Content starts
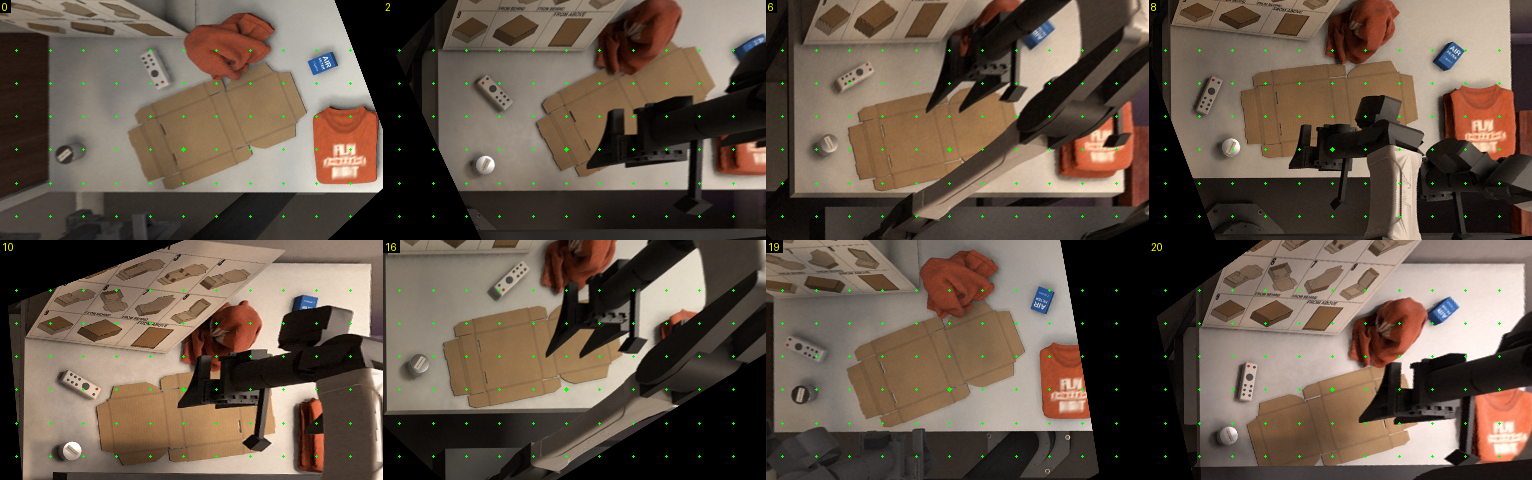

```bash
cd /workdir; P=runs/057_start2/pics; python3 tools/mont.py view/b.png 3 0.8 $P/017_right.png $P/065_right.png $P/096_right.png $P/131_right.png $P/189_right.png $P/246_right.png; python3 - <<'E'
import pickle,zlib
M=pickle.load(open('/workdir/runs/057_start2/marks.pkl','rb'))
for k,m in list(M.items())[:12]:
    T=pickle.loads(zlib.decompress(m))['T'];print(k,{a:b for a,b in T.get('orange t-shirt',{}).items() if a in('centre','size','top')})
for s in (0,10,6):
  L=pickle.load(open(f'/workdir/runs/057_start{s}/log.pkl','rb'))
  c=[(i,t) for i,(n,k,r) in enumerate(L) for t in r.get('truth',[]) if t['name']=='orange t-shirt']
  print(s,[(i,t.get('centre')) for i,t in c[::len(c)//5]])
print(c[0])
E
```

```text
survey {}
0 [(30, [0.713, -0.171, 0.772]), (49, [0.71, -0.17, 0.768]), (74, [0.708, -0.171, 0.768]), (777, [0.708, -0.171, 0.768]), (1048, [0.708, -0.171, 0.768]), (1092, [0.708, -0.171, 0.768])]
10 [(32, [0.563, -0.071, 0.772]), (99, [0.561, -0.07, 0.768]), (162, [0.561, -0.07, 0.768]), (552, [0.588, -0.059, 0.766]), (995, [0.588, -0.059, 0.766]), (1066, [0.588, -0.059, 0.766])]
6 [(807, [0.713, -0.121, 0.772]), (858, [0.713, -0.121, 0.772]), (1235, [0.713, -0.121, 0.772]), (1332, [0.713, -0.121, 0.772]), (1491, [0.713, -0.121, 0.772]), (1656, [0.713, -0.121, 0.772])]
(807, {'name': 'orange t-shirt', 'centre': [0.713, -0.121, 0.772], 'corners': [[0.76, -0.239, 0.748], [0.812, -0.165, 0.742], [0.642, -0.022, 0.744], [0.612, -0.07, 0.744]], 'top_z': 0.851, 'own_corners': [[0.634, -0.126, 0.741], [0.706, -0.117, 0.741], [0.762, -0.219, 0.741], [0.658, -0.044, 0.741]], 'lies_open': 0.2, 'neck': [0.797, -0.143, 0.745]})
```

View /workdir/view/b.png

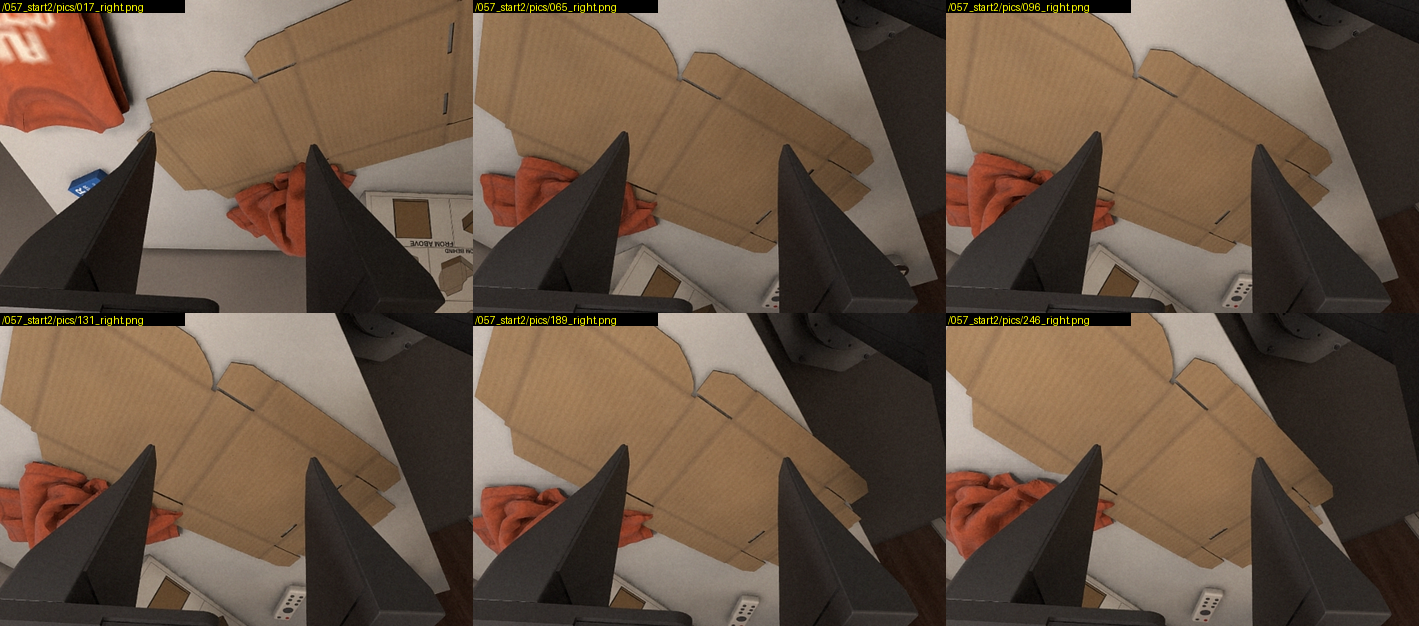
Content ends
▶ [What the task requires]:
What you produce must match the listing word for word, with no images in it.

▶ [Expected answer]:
```bash
cd /workdir; P=runs/057_start2/pics; python3 tools/mont.py view/b.png 3 0.8 $P/017_right.png $P/065_right.png $P/096_right.png $P/131_right.png $P/189_right.png $P/246_right.png; python3 - <<'E'
import pickle,zlib
M=pickle.load(open('/workdir/runs/057_start2/marks.pkl','rb'))
for k,m in list(M.items())[:12]:
    T=pickle.loads(zlib.decompress(m))['T'];print(k,{a:b for a,b in T.get('orange t-shirt',{}).items() if a in('centre','size','top')})
for s in (0,10,6):
  L=pickle.load(open(f'/workdir/runs/057_start{s}/log.pkl','rb'))
  c=[(i,t) for i,(n,k,r) in enumerate(L) for t in r.get('truth',[]) if t['name']=='orange t-shirt']
  print(s,[(i,t.get('centre')) for i,t in c[::len(c)//5]])
print(c[0])
E
```

```text
survey {}
0 [(30, [0.713, -0.171, 0.772]), (49, [0.71, -0.17, 0.768]), (74, [0.708, -0.171, 0.768]), (777, [0.708, -0.171, 0.768]), (1048, [0.708, -0.171, 0.768]), (1092, [0.708, -0.171, 0.768])]
10 [(32, [0.563, -0.071, 0.772]), (99, [0.561, -0.07, 0.768]), (162, [0.561, -0.07, 0.768]), (552, [0.588, -0.059, 0.766]), (995, [0.588, -0.059, 0.766]), (1066, [0.588, -0.059, 0.766])]
6 [(807, [0.713, -0.121, 0.772]), (858, [0.713, -0.121, 0.772]), (1235, [0.713, -0.121, 0.772]), (1332, [0.713, -0.121, 0.772]), (1491, [0.713, -0.121, 0.772]), (1656, [0.713, -0.121, 0.772])]
(807, {'name': 'orange t-shirt', 'centre': [0.713, -0.121, 0.772], 'corners': [[0.76, -0.239, 0.748], [0.812, -0.165, 0.742], [0.642, -0.022, 0.744], [0.612, -0.07, 0.744]], 'top_z': 0.851, 'own_corners': [[0.634, -0.126, 0.741], [0.706, -0.117, 0.741], [0.762, -0.219, 0.741], [0.658, -0.044, 0.741]], 'lies_open': 0.2, 'neck': [0.797, -0.143, 0.745]})
```

View /workdir/view/b.png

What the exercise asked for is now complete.